You can read through a full list of all the displays that will be supported by CalMAN Home, including those from Panasonic, Sony, Samsung and LG, as well as a complete list of supported measurement devices, in this official PDF.
Note that CalMAN software is Windows only, but I am curious to know if it will run on Bootcamp on a Mac?

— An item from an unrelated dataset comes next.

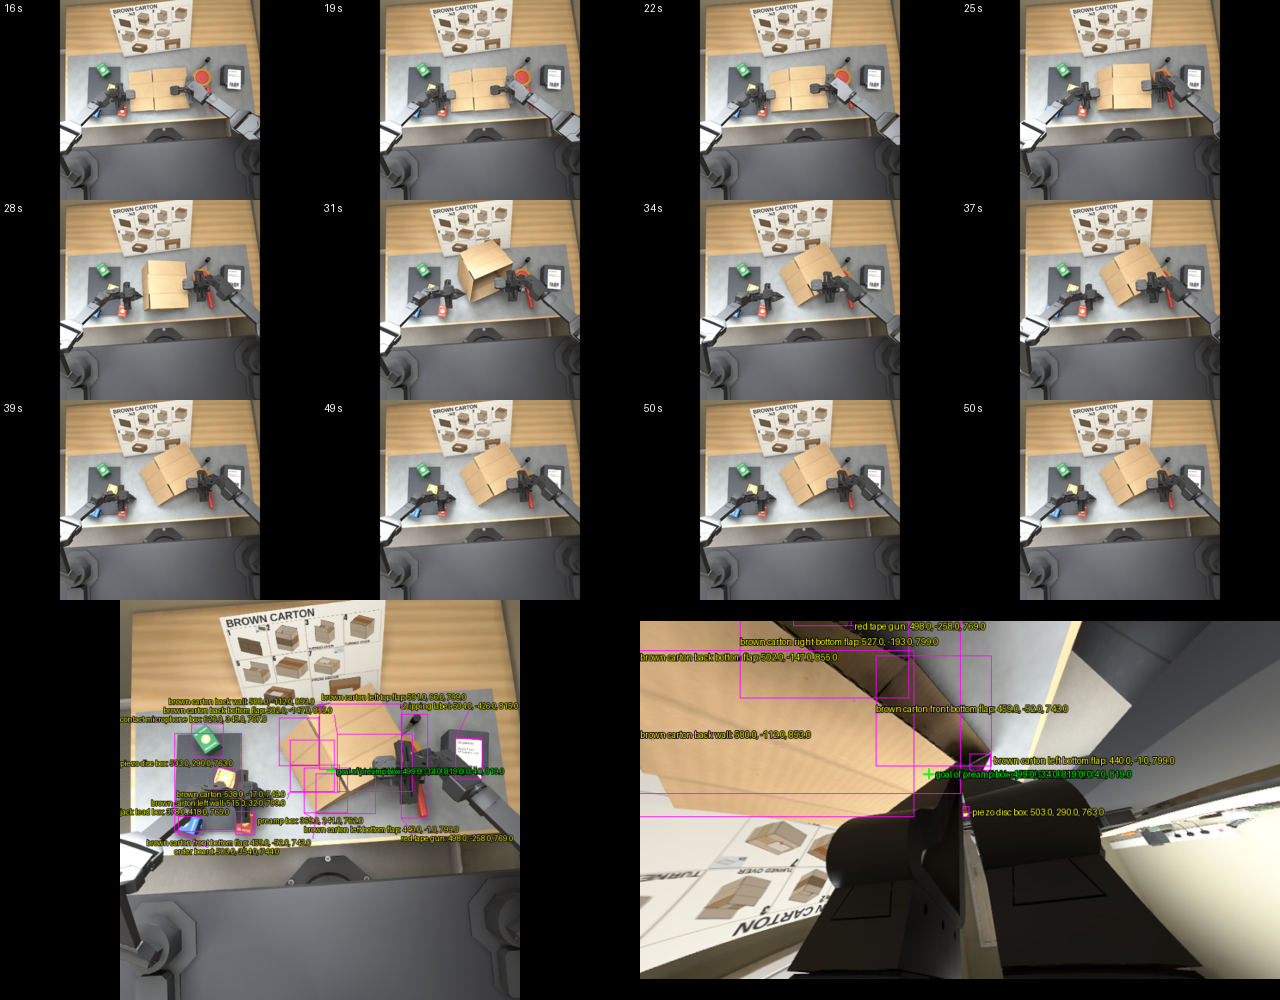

It’s also worth mentioning that you can also use DaVinci Resolve as a free pattern generator too, with the added benefit that it is providing patterns generated along the same video signal path as your grade will be (instead of an external hardware box).
In one of the Mixing Light ‘Mail-bag’ episodes, co-founding colourist Dan Moran mentioned that he’d heard of less uniformity issues on the 55″ displays, compared to the 65″ or 77″ displays. So if that tidbit is to be believed, it might be worth sticking with a smaller size screen too.
VIDEO EMBED – https://www.youtube.com/watch?v=XYMmIZDv-6E
In this screencast tutorial from Portrait Display’s Tyler Pruitt, you can get a deeply technical, guided walkthrough of using CalMAN on a 2018 LG OLED, to perform SDR AutoCal calibration.
Multi-Monitor Environments
One consideration to factor into your thinking is that of using more than one monitor in your grading environment.
Now, most colourists have one monitor situated close to them for their colour grading software interface (GUI) and another monitor for seeing their correctly calibrated image. This is usually a smaller, more expensive broadcast monitor off to the side where both they and the client can see it, who is most often sat behind them.
The colour grading suite might also then have a much larger ‘client display’ mounted on the wall, to view the images at scale and on a display more common to the end user. (Unless you’re watching all your movies on a broadcast display?)
The introduction of multiple reference points can cause confusion if they don’t look the same. Is the image correct on the broadcast monitor, but the client likes the look of it better on the ‘client monitor’?
Any discrepancies will cause confusion and potentially sow a lack of trust in the client’s mind about you and your professional capabilities.
To get around this issue and the fact that different human beings visual systems perceive things in different ways is a technique called perceptual matching.
The idea is to sit all the displays next to each other and based on the collective opinion of several creative professionals, tweak their calibrations so that they match each other as closely as possible and in such a way that everyone agrees they look the same.
Of course, if you just have one big monitor in your suite as the reference point, then this issue goes away!